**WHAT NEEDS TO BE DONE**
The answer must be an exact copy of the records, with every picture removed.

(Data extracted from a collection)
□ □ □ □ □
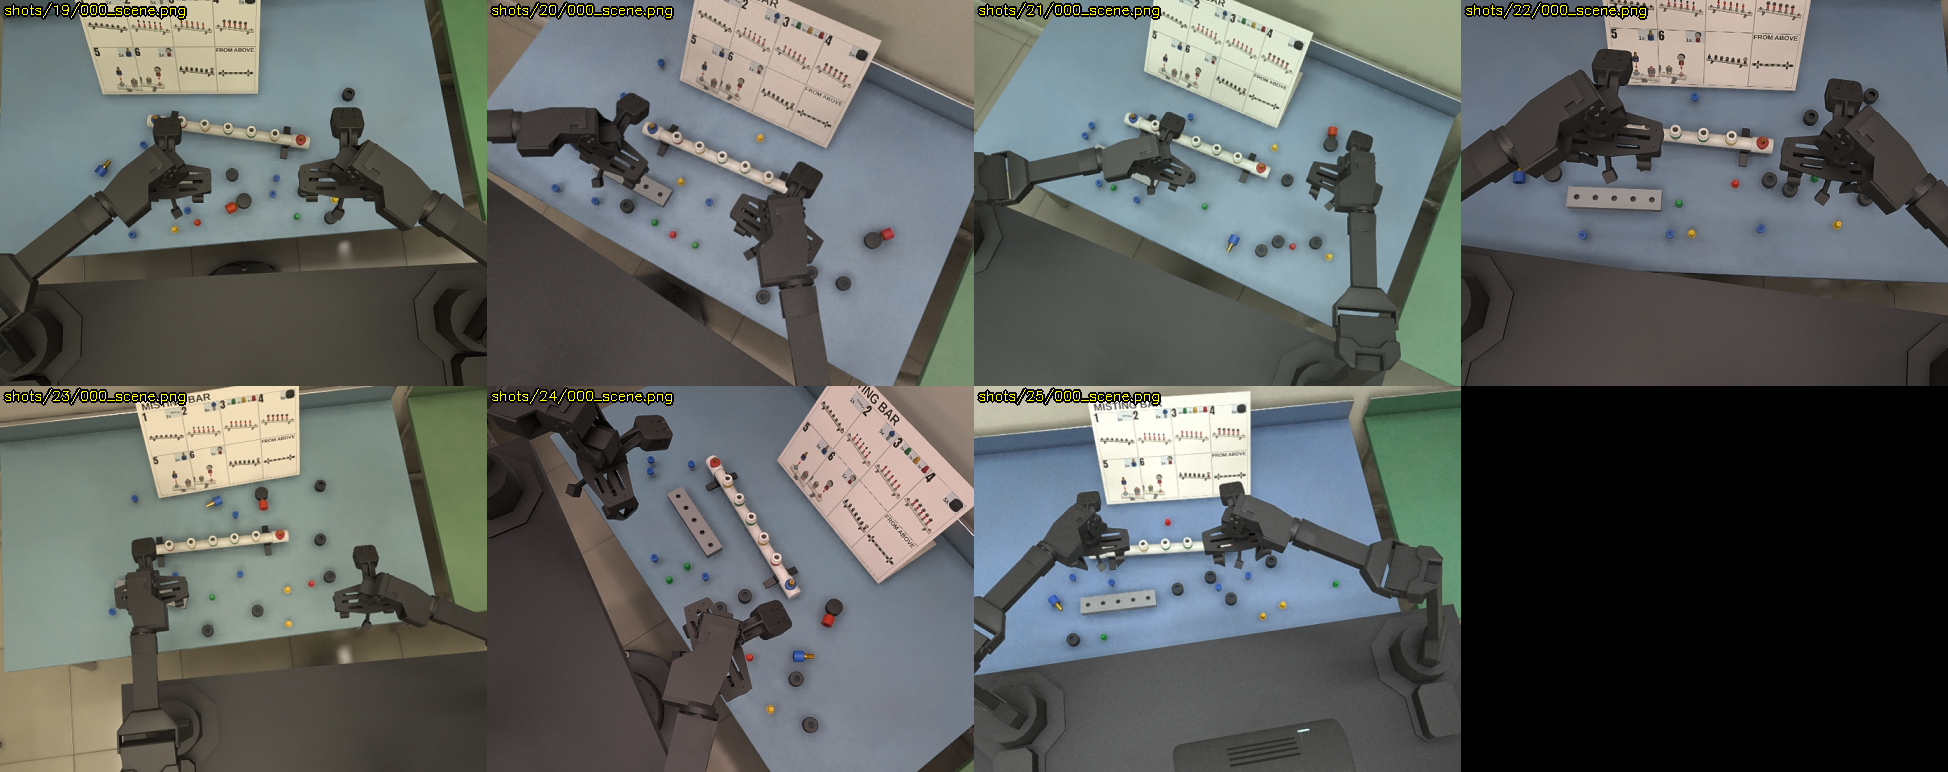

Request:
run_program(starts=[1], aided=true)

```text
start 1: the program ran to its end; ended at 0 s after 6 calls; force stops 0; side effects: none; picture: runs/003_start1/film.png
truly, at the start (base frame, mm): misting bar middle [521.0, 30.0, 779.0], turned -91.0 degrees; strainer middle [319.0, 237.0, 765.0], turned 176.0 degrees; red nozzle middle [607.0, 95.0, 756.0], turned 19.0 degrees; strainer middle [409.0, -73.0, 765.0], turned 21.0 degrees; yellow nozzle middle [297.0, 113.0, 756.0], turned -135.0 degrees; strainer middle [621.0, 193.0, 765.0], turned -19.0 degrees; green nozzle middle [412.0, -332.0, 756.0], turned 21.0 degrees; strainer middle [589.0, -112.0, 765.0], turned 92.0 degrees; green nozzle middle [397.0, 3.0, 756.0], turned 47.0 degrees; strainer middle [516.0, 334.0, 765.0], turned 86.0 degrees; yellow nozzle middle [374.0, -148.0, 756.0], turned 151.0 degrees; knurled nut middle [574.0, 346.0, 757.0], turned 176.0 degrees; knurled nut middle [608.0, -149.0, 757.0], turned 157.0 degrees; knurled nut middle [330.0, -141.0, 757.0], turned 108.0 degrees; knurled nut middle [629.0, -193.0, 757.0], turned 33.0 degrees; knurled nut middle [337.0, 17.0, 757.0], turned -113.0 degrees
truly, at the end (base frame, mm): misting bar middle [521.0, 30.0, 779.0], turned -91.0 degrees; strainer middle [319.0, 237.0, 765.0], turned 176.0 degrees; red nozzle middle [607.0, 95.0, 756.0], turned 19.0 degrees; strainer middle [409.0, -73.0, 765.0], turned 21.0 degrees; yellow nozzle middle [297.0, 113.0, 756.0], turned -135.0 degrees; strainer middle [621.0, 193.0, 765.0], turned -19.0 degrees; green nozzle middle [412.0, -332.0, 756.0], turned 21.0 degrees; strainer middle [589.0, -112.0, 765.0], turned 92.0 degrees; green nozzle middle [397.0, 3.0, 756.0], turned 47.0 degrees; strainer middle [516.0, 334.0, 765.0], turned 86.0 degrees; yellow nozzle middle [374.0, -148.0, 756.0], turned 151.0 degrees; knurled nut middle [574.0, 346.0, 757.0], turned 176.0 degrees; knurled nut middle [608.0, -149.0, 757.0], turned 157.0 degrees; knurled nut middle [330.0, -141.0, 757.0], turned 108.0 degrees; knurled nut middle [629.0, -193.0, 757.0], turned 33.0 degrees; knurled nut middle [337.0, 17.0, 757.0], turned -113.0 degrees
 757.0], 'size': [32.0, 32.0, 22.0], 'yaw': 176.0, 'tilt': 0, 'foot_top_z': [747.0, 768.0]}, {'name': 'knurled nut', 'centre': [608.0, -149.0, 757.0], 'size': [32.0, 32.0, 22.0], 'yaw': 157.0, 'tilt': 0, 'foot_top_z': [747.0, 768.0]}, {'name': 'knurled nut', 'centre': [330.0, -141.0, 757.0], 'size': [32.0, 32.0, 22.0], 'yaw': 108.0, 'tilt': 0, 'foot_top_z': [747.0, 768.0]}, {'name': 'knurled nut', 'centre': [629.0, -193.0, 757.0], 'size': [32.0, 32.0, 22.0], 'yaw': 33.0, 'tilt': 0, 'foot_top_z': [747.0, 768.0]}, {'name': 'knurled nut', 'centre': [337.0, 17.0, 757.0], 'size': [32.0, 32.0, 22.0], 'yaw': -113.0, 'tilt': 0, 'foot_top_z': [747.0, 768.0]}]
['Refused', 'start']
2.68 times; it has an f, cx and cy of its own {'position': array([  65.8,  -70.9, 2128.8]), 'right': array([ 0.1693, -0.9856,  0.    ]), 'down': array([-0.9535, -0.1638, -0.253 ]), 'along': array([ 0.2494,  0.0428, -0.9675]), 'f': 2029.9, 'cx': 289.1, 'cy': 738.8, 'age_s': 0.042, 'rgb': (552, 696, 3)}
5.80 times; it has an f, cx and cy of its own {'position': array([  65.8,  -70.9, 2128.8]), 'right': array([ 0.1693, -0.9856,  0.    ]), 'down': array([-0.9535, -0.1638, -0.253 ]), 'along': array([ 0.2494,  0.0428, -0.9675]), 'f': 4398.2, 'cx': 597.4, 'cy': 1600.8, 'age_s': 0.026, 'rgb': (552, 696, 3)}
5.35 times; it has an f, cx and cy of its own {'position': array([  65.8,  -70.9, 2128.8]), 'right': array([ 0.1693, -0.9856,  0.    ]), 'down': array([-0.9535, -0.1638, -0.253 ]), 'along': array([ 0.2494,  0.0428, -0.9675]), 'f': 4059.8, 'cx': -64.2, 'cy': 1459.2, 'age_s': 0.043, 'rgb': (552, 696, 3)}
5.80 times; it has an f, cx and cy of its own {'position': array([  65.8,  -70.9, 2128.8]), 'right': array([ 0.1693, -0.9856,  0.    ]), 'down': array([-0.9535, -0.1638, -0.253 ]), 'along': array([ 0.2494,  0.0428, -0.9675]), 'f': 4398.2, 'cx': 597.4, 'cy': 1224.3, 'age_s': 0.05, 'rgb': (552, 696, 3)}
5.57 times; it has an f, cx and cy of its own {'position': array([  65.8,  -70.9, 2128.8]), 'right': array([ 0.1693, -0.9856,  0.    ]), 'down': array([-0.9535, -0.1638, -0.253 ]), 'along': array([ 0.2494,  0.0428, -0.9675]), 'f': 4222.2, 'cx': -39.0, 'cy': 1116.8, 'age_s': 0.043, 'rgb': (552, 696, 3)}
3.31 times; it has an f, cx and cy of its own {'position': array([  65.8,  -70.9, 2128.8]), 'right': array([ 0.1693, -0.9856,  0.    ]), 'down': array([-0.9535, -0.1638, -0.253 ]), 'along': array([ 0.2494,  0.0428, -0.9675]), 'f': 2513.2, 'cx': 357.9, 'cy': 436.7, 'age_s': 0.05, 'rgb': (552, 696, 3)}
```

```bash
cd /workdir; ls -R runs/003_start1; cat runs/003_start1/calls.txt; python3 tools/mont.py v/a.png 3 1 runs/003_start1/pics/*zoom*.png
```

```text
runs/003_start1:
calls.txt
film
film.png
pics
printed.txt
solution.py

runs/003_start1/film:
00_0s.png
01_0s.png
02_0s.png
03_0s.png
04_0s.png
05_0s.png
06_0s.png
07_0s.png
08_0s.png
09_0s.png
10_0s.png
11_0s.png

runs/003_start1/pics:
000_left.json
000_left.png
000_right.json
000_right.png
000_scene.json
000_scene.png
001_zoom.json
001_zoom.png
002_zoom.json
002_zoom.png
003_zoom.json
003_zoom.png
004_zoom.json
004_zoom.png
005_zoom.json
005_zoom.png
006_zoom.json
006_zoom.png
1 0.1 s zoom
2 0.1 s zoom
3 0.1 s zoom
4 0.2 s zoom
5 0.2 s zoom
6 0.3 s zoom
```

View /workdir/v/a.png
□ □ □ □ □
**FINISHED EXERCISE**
Request:
run_program(starts=[1], aided=true)

```text
start 1: the program ran to its end; ended at 0 s after 6 calls; force stops 0; side effects: none; picture: runs/003_start1/film.png
truly, at the start (base frame, mm): misting bar middle [521.0, 30.0, 779.0], turned -91.0 degrees; strainer middle [319.0, 237.0, 765.0], turned 176.0 degrees; red nozzle middle [607.0, 95.0, 756.0], turned 19.0 degrees; strainer middle [409.0, -73.0, 765.0], turned 21.0 degrees; yellow nozzle middle [297.0, 113.0, 756.0], turned -135.0 degrees; strainer middle [621.0, 193.0, 765.0], turned -19.0 degrees; green nozzle middle [412.0, -332.0, 756.0], turned 21.0 degrees; strainer middle [589.0, -112.0, 765.0], turned 92.0 degrees; green nozzle middle [397.0, 3.0, 756.0], turned 47.0 degrees; strainer middle [516.0, 334.0, 765.0], turned 86.0 degrees; yellow nozzle middle [374.0, -148.0, 756.0], turned 151.0 degrees; knurled nut middle [574.0, 346.0, 757.0], turned 176.0 degrees; knurled nut middle [608.0, -149.0, 757.0], turned 157.0 degrees; knurled nut middle [330.0, -141.0, 757.0], turned 108.0 degrees; knurled nut middle [629.0, -193.0, 757.0], turned 33.0 degrees; knurled nut middle [337.0, 17.0, 757.0], turned -113.0 degrees
truly, at the end (base frame, mm): misting bar middle [521.0, 30.0, 779.0], turned -91.0 degrees; strainer middle [319.0, 237.0, 765.0], turned 176.0 degrees; red nozzle middle [607.0, 95.0, 756.0], turned 19.0 degrees; strainer middle [409.0, -73.0, 765.0], turned 21.0 degrees; yellow nozzle middle [297.0, 113.0, 756.0], turned -135.0 degrees; strainer middle [621.0, 193.0, 765.0], turned -19.0 degrees; green nozzle middle [412.0, -332.0, 756.0], turned 21.0 degrees; strainer middle [589.0, -112.0, 765.0], turned 92.0 degrees; green nozzle middle [397.0, 3.0, 756.0], turned 47.0 degrees; strainer middle [516.0, 334.0, 765.0], turned 86.0 degrees; yellow nozzle middle [374.0, -148.0, 756.0], turned 151.0 degrees; knurled nut middle [574.0, 346.0, 757.0], turned 176.0 degrees; knurled nut middle [608.0, -149.0, 757.0], turned 157.0 degrees; knurled nut middle [330.0, -141.0, 757.0], turned 108.0 degrees; knurled nut middle [629.0, -193.0, 757.0], turned 33.0 degrees; knurled nut middle [337.0, 17.0, 757.0], turned -113.0 degrees
 757.0], 'size': [32.0, 32.0, 22.0], 'yaw': 176.0, 'tilt': 0, 'foot_top_z': [747.0, 768.0]}, {'name': 'knurled nut', 'centre': [608.0, -149.0, 757.0], 'size': [32.0, 32.0, 22.0], 'yaw': 157.0, 'tilt': 0, 'foot_top_z': [747.0, 768.0]}, {'name': 'knurled nut', 'centre': [330.0, -141.0, 757.0], 'size': [32.0, 32.0, 22.0], 'yaw': 108.0, 'tilt': 0, 'foot_top_z': [747.0, 768.0]}, {'name': 'knurled nut', 'centre': [629.0, -193.0, 757.0], 'size': [32.0, 32.0, 22.0], 'yaw': 33.0, 'tilt': 0, 'foot_top_z': [747.0, 768.0]}, {'name': 'knurled nut', 'centre': [337.0, 17.0, 757.0], 'size': [32.0, 32.0, 22.0], 'yaw': -113.0, 'tilt': 0, 'foot_top_z': [747.0, 768.0]}]
['Refused', 'start']
2.68 times; it has an f, cx and cy of its own {'position': array([  65.8,  -70.9, 2128.8]), 'right': array([ 0.1693, -0.9856,  0.    ]), 'down': array([-0.9535, -0.1638, -0.253 ]), 'along': array([ 0.2494,  0.0428, -0.9675]), 'f': 2029.9, 'cx': 289.1, 'cy': 738.8, 'age_s': 0.042, 'rgb': (552, 696, 3)}
5.80 times; it has an f, cx and cy of its own {'position': array([  65.8,  -70.9, 2128.8]), 'right': array([ 0.1693, -0.9856,  0.    ]), 'down': array([-0.9535, -0.1638, -0.253 ]), 'along': array([ 0.2494,  0.0428, -0.9675]), 'f': 4398.2, 'cx': 597.4, 'cy': 1600.8, 'age_s': 0.026, 'rgb': (552, 696, 3)}
5.35 times; it has an f, cx and cy of its own {'position': array([  65.8,  -70.9, 2128.8]), 'right': array([ 0.1693, -0.9856,  0.    ]), 'down': array([-0.9535, -0.1638, -0.253 ]), 'along': array([ 0.2494,  0.0428, -0.9675]), 'f': 4059.8, 'cx': -64.2, 'cy': 1459.2, 'age_s': 0.043, 'rgb': (552, 696, 3)}
5.80 times; it has an f, cx and cy of its own {'position': array([  65.8,  -70.9, 2128.8]), 'right': array([ 0.1693, -0.9856,  0.    ]), 'down': array([-0.9535, -0.1638, -0.253 ]), 'along': array([ 0.2494,  0.0428, -0.9675]), 'f': 4398.2, 'cx': 597.4, 'cy': 1224.3, 'age_s': 0.05, 'rgb': (552, 696, 3)}
5.57 times; it has an f, cx and cy of its own {'position': array([  65.8,  -70.9, 2128.8]), 'right': array([ 0.1693, -0.9856,  0.    ]), 'down': array([-0.9535, -0.1638, -0.253 ]), 'along': array([ 0.2494,  0.0428, -0.9675]), 'f': 4222.2, 'cx': -39.0, 'cy': 1116.8, 'age_s': 0.043, 'rgb': (552, 696, 3)}
3.31 times; it has an f, cx and cy of its own {'position': array([  65.8,  -70.9, 2128.8]), 'right': array([ 0.1693, -0.9856,  0.    ]), 'down': array([-0.9535, -0.1638, -0.253 ]), 'along': array([ 0.2494,  0.0428, -0.9675]), 'f': 2513.2, 'cx': 357.9, 'cy': 436.7, 'age_s': 0.05, 'rgb': (552, 696, 3)}
```

```bash
cd /workdir; ls -R runs/003_start1; cat runs/003_start1/calls.txt; python3 tools/mont.py v/a.png 3 1 runs/003_start1/pics/*zoom*.png
```

```text
runs/003_start1:
calls.txt
film
film.png
pics
printed.txt
solution.py

runs/003_start1/film:
00_0s.png
01_0s.png
02_0s.png
03_0s.png
04_0s.png
05_0s.png
06_0s.png
07_0s.png
08_0s.png
09_0s.png
10_0s.png
11_0s.png

runs/003_start1/pics:
000_left.json
000_left.png
000_right.json
000_right.png
000_scene.json
000_scene.png
001_zoom.json
001_zoom.png
002_zoom.json
002_zoom.png
003_zoom.json
003_zoom.png
004_zoom.json
004_zoom.png
005_zoom.json
005_zoom.png
006_zoom.json
006_zoom.png
1 0.1 s zoom
2 0.1 s zoom
3 0.1 s zoom
4 0.2 s zoom
5 0.2 s zoom
6 0.3 s zoom
```

View /workdir/v/a.png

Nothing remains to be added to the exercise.